Taylor Swift at Croke Park on the 15th June, 2018

“Are you ready for it?” asks Taylor Swift as she is revealed behind two sliding walls on her first of two nights in Croke Park. Judging by the audience’s reaction, they most definitely are.

It’s been almost four years since Swift brought her victorious 1989 tour to the 3Arena, and a lot has changed for her since then, the 28-year old’s entire persona and music has gone through a major makeover and shift over the past few years. Having been involved in celebrity feuds with the likes of Kim Kardashian, Kanye West and Katy Perry, the singer has been at the epicentre of tabloid gossip despite being out of the immediate pubic eye for some time while writing her new album. After a leaked phone call with Kardashian, the internet targeted Swift through snake emojis, a mean ploy that the singer used as inspiration for her latest album ‘Reputation’.

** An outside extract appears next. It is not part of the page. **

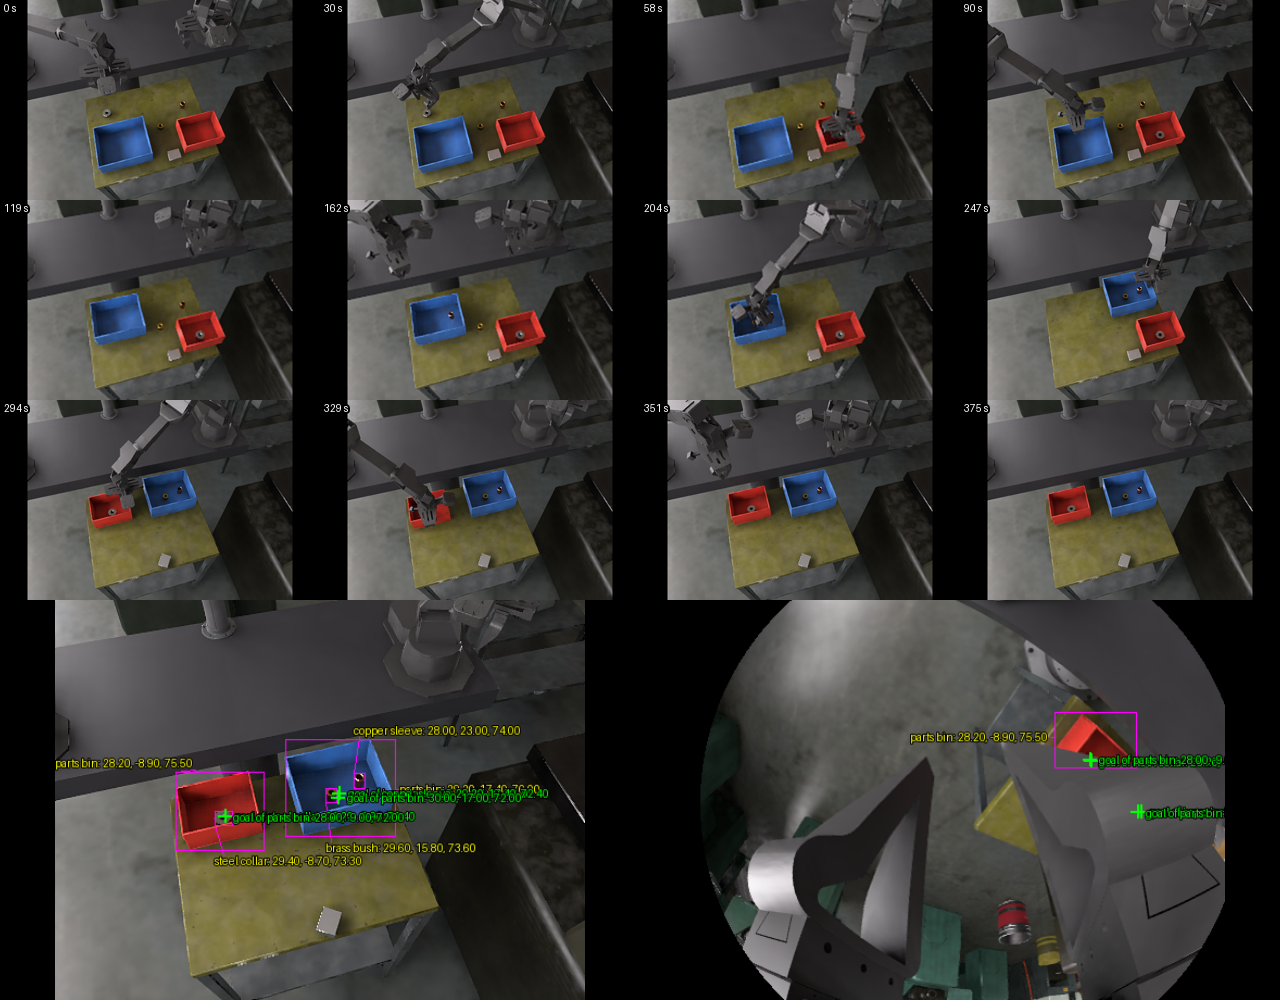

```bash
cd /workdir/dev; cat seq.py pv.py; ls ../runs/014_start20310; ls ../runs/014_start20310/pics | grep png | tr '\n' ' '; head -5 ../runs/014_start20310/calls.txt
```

As world tours go, they don’t get much bigger than this. The main stage (there are three in total) within the arena  features a large LED industrial wall with a centred partition, within which her eight-piece band are situated. Opening with the epic bass lines of Ready For It..?, the pop sensation is clad in a black, shimmering body suit, consistent with the reptilian theme of ‘Reputation’.

The succeeding I Did Something Bad features an impressive pyrotechnic and fire display, the heat and force of the flames can be felt from several seats back. Swift is accompanied by a large entourage of dancers on stage who carry out their choreographed movements flawlessly with great fervour. Stopping momentarily to address the crowd, the singer admits “this is a really special moment in my life”. Her gratitude and warmth is inconsistent with the contemptuous theme of the tour and album but seems sincere none the less.

Quickly getting back into character, she launches into Look What You Made Me Do, but not before a giant (frankly terrifying) inflatable snake is introduced to the stage (this tour is NOT suitable for those with ophidiophobia), as well as a portable gold throne in which she later reclines with a regal air.

As the opening chords of Gorgeous sound, Swift introduces, by name, the “fabulous, amazing women on this stage”. Female empowerment is an evident theme on the tour; the superb Charli XCX exclaimed during her support set “tonight is all about girl power – I’m so happy to be sharing this stage with two other amazing badass women on this stage!”. The second support act Camila Cabello was less gratuitous, appearing to believe her place on the stage and tour was totally justified. She later donned a green Irish soccer jersey as she and Charli joined Swift for Shake It Off, a clever outfit choice which the crowd happily lapped up.

There are several throwbacks dotted throughout the set; a medley including Style, Love Story and You Being With Me featured early on in the evening while we were treated to a mashup of Bad Blood and Should’ve Said No later on. In order to travel in between the stages, Swift is strapped into reptile-themed hover craft and glided over her adoring fans.

As a grand piano with ‘Reputation’ printed on its side is wheeled out, Swift speaks about cyber bullying and the effect that the mass invasion into her personal life has had on her over the past few years, as well as some advice for those experiencing the same thing. This is a worthwhile speech, given the amount of young, impressionable girls present in the audience. Her words merge into the opening lines Long Live, which merges into the delicate New Year’s Day.

As the final chords of This Is Why We Can’t Have Nice Things ring out, several things are apparent; Swift has truly risen from the ashes and become one of the most coveted pop stars on the planet, and the ‘Reputation Stadium Tour’ is one of the largest and most impressive shows in the world right now. Despite it being a considerably easier feat when you have $280 million to your name, both the show and the album are lessons in making the most out of a bad situation and using it to your advantage. Look what we made her do, indeed.